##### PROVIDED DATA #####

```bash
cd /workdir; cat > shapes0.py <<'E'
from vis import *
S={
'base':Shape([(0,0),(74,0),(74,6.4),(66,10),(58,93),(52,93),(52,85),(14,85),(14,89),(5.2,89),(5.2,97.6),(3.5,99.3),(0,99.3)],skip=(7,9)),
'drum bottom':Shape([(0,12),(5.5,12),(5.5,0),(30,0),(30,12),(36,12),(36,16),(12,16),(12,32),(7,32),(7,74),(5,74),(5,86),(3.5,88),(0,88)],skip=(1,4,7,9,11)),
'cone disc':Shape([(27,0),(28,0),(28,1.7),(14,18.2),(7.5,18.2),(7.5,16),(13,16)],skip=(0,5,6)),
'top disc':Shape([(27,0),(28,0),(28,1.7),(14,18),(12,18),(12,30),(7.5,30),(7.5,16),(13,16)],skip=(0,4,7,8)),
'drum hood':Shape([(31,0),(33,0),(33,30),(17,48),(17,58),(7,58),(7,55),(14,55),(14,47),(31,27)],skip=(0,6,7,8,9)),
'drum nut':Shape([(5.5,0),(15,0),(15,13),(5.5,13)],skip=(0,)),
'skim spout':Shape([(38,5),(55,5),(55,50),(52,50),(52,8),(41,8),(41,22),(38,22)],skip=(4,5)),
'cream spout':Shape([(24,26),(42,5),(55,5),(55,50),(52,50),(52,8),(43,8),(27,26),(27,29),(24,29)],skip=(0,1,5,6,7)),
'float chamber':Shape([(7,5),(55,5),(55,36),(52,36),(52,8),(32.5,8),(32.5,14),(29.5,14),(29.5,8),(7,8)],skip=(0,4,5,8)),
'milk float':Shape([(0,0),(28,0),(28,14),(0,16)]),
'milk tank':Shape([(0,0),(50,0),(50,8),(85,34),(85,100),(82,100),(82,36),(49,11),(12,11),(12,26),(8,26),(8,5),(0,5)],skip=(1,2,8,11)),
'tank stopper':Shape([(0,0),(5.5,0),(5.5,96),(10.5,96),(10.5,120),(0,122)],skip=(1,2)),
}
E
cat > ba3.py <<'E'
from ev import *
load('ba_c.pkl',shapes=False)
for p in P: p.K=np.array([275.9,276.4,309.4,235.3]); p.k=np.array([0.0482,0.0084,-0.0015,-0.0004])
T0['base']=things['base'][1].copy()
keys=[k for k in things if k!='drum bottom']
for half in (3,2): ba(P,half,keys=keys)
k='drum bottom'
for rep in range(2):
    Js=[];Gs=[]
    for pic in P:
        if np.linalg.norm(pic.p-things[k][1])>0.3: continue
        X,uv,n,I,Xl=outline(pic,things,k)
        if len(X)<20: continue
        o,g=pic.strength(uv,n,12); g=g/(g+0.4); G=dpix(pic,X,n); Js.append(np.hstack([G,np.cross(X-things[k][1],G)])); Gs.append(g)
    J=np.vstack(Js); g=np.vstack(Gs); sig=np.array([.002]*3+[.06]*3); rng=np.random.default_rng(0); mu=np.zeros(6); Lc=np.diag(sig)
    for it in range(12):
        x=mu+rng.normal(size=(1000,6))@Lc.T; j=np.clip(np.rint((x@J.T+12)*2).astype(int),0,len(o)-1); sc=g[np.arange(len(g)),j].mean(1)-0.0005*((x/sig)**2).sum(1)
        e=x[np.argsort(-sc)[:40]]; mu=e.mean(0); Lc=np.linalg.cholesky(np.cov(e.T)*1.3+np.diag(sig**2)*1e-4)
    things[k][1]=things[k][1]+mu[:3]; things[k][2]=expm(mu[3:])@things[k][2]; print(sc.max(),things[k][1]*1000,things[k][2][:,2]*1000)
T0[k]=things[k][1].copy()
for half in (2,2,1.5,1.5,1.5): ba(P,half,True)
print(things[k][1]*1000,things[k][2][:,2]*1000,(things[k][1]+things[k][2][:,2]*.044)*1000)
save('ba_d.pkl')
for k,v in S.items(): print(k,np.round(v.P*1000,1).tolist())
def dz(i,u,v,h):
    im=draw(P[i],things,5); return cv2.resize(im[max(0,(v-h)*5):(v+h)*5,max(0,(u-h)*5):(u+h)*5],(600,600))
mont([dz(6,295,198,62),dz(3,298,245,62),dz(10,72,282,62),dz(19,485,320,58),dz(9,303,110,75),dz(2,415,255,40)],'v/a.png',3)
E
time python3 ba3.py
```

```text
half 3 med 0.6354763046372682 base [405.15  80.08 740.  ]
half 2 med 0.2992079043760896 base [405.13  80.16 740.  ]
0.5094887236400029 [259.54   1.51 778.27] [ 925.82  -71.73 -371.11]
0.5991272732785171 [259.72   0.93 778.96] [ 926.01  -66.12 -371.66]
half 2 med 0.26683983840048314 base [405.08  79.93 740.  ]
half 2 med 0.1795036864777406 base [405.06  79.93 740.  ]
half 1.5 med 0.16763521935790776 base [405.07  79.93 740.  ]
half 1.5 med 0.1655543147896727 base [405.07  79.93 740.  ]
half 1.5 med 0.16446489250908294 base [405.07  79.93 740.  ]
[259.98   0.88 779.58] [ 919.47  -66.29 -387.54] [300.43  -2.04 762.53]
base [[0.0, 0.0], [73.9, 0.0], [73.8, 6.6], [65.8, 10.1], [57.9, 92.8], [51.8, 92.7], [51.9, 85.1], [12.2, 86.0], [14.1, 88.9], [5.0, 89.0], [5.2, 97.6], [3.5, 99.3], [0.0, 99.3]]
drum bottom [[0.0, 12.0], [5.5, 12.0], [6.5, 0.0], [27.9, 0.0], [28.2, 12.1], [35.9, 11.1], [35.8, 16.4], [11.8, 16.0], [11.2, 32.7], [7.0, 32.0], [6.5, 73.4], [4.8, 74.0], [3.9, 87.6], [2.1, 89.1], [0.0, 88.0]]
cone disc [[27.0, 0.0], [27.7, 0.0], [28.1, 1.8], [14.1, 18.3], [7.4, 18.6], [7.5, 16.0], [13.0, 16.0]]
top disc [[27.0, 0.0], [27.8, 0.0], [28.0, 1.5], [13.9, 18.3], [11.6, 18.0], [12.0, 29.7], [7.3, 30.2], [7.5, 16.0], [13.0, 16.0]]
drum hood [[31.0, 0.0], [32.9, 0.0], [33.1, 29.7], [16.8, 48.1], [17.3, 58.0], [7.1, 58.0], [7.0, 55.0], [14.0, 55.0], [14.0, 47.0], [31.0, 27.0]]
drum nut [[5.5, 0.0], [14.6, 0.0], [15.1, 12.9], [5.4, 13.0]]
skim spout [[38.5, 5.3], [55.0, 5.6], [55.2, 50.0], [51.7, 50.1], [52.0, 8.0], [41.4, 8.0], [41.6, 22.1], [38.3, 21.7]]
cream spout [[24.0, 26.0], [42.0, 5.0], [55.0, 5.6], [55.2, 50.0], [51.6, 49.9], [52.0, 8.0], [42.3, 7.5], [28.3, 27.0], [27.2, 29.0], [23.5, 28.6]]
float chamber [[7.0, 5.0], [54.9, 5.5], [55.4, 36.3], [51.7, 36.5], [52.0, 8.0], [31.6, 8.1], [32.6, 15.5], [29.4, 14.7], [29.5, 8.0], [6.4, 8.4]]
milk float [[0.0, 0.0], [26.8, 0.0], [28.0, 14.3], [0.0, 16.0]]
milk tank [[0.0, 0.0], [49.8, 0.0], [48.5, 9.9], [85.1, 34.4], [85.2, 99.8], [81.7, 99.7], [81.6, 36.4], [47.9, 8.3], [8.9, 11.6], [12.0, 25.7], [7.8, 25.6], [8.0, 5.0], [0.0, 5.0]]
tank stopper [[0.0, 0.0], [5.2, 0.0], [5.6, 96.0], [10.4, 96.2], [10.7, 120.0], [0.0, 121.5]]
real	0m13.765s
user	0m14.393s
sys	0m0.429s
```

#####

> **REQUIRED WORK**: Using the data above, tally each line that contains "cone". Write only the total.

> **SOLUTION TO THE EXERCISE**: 2